I was fortunate enough to receive an invitation to go and fish ‘lac de premier’, a new carp water in France. It was a rare treat as it hasn’t been opened to customers yet. Its jointly owned and run by Tony Hibbert (Everton FC) and Keith Gladden (ex canary Carpin’). I’ve known Keith since the Canary Carpin’ days, so I was chomping at the bit to get down and take a look at the place as I know he’s been searching for that ‘just right’ location for 18 months.
I was scheduled to go a couple of weeks back with Deano- but work was ridiculous and I took the view that I had to put my livelihood first- and with it being November it could be a long way to go for a weekend when I could potentially blank.

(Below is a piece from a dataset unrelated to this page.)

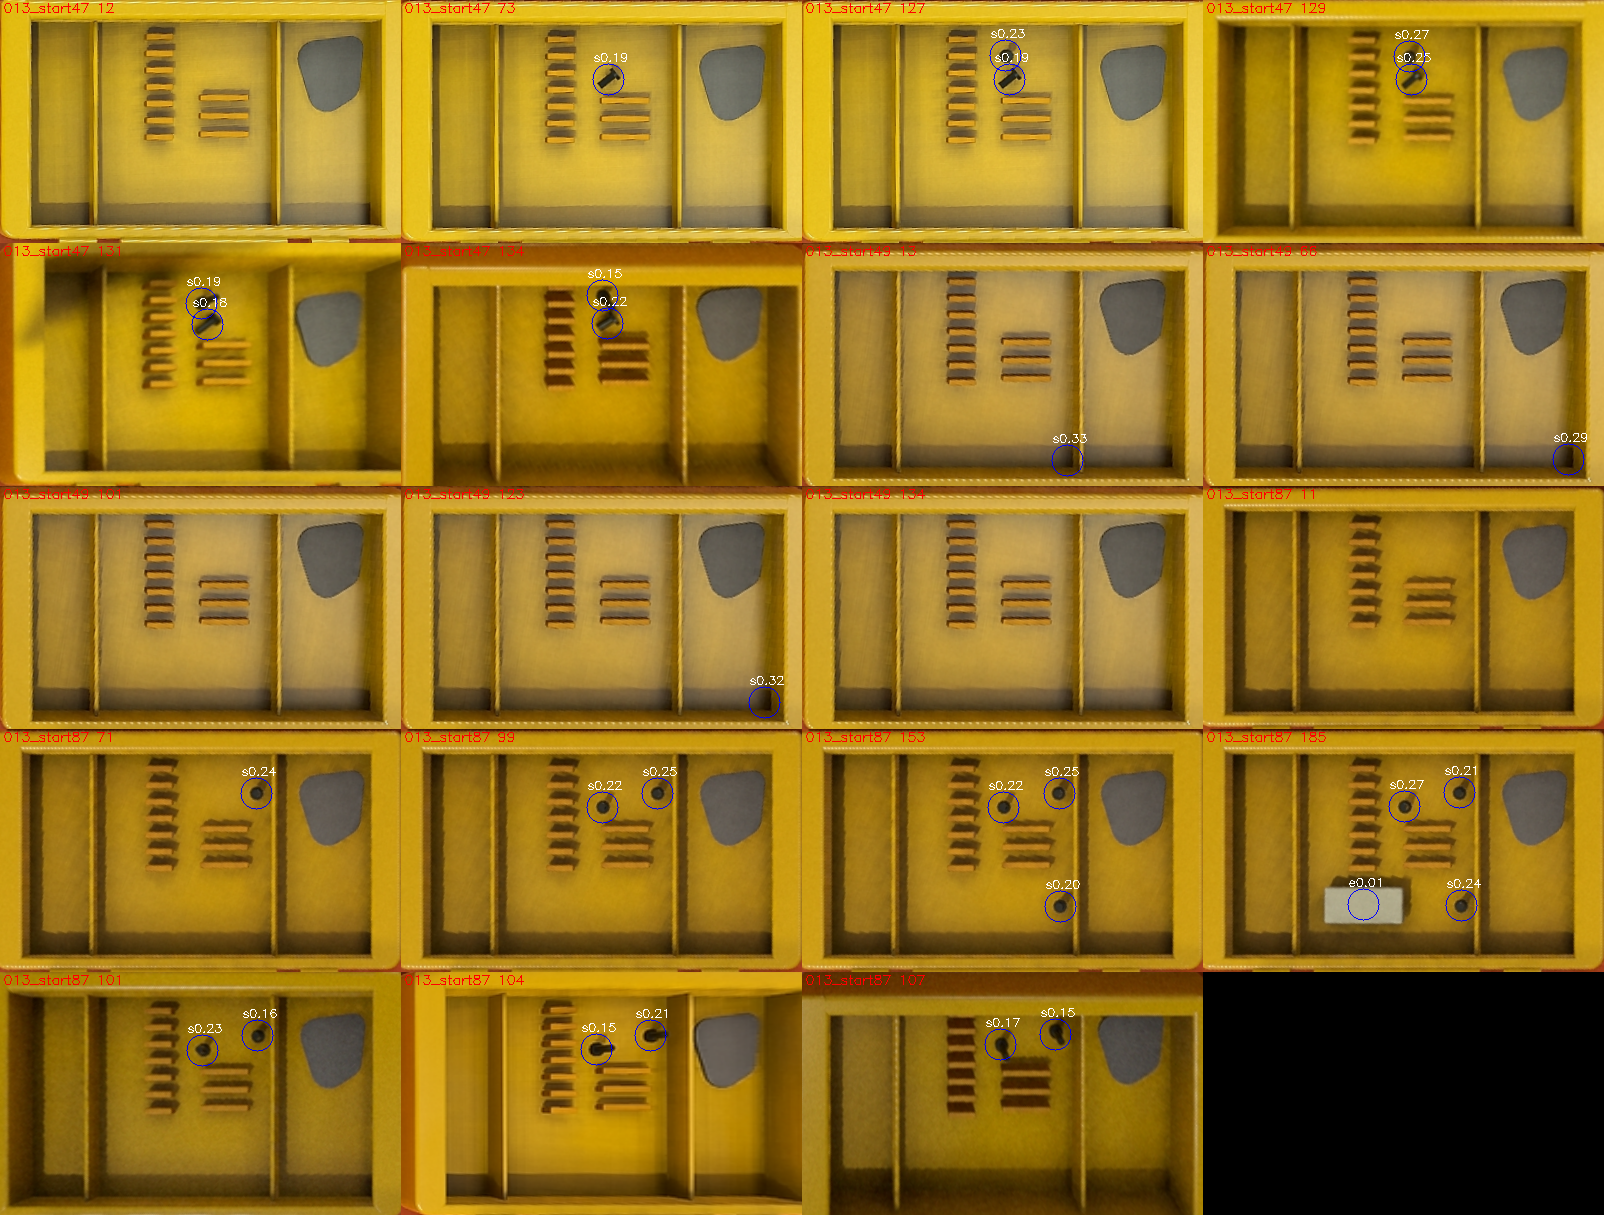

Duuuuuhhhh!!!! What a frikkin donut.
I was sat at home seeing pictures of fish after fish coming out topped with an absolute chunk of a PB common of 51lbs to Deans rods. Kick myself- I nearly kicked myself into next year.
A quick few messages with Keith and I got a new date sorted out.
So Friday morning, 12:45AM- the alarm went off and I sprang out of bed like an excited spaniel. Now, I don’t spring anywhere- especially out of bed. But do you know what- It felt like a proper little adventure- 2 days in France, on my own...back at work Monday morning. As a fat old bloke- I don’t get excited at much – But 10 mins later the car was charging out of the drive.
Now I looked at the route down to Dover on Google map and without going into too much detail, male pride took over and I severely underestimated the time needed to get down there and the start of my road trip that should have been an early morning cruise was an enforced rally through torrential rain to get to the coast in time; Only to find the ferries were running late because of the force 8 blowing. Anyway- onto the ferry, found a bench, got my hood up and got some kip as lilly livered travellers around me made “woooo” noises as we went over waves and complained that they were a bit sick. I’m not being funny but its the sea- it is a bit lumpy...if you don’t like it- go on the flippin train- don’t disturb me!!!
So the ship docked and I blasted through customs out onto the open road, nothing was going to stop me now. Except- the petrol light...really...a full tank gone already...with all of my excitement to get to the coast I had blown through a tank that had returned 18 MPG..oops. So I pulled in off the A26 into a trucker stop...to look at the stanav. Again- long story short- what should have been a 120 mile blast along the A26 in an hour and a bit, had an hour added to it as I detoured into a town at rush hour on a Friday morning. As all of you know who’ve driven in France- its a pleasure. The highways and motorways are long and straight and the towns have light traffic and are quaint. However, on a Friday morning, on 3 hours sleep when you want to go fishing I was pleading for Germany to invade again and get everyone out of my way at their rush to surrender.

I arrived at the lake at 11:00ish with a bit of light drizzle on the water to a very pleasant surprise. I wasn’t prepared for the facilities that the water had. Its fair to say that the lake itself is a cracker- and I’ve probably seen it at its wintery worst. 30 odd acres, with nice deep , tree lined margins. There’s sixteen permanent pegs and each one is big enough to get two bivvies/ anglers on with ease. At the entrance to the lake there’s a shower and toilet block, a cafe, a 50 table seater restaurant (that's actually a nice restaurant with tables set and wine on the tables- not a skanky carper’s hut) and an outdoor area with 40 tables that overlooks the lake to eat at during the summer. I could see why Keith had settled on this place.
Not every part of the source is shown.